- Born: 1 January 1912 Wincanton, Somerset, UK
- Died: 2 December 1994 (aged 82)
- Nationality: British
- Area: Artist
- Notable works: Matt Marriott

= Tony Weare =

English comics artist (1912–1994)

Tony Weare (1 January 1912 – 2 December 1994) was an English comics artist best known for drawing Matt Marriott, a daily Western strip written by Jim Edgar, which ran in The Evening News from 1955 to 1977.

Tony Weare was born at Wincanton, Somerset, and studied drawing at the Bournemouth School of Art but became a trooper in a cavalry regiment where he developed a love of horses.
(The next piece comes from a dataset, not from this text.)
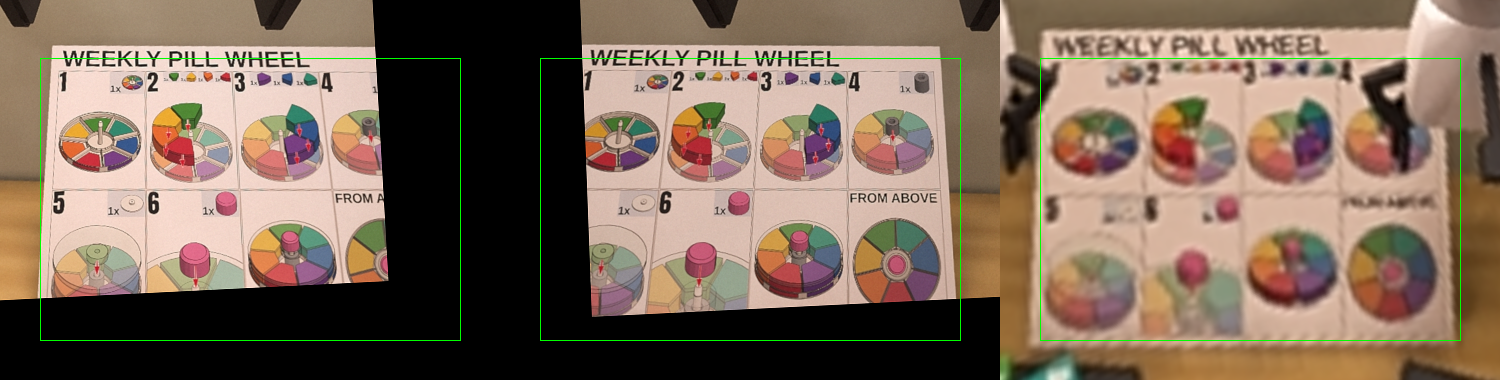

As well as Matt Marriott, he also worked at Mickey Mouse Weekly, where he worked on "Billy Brave", "Pride of the Circus", "Savage Splendour", and "Robin Alone". He illustrated "The Colditz Story" for Junior Express and was voted Serious Strip Cartoonist of the Year, 1961. In the 1980s he drew "Rookwood" for Look and Learn magazine and a few sequences in Alan Moore and David Lloyd's V for Vendetta, at the invitation of Lloyd, an admirer of his work.

David Lloyd wrote about him:

Tony was one of just a very few strip artists here and in the US whose creative identities owed nothing to the heritage of stylisation which influenced many other newspaper adventure strip creators—he was primarily an illustrator who just happened to love drawing strips. . . . He also had a superb command of light and shade, which promoted the impression that he was drawing something he could see in front of him, rather than something he'd built up from his imagination.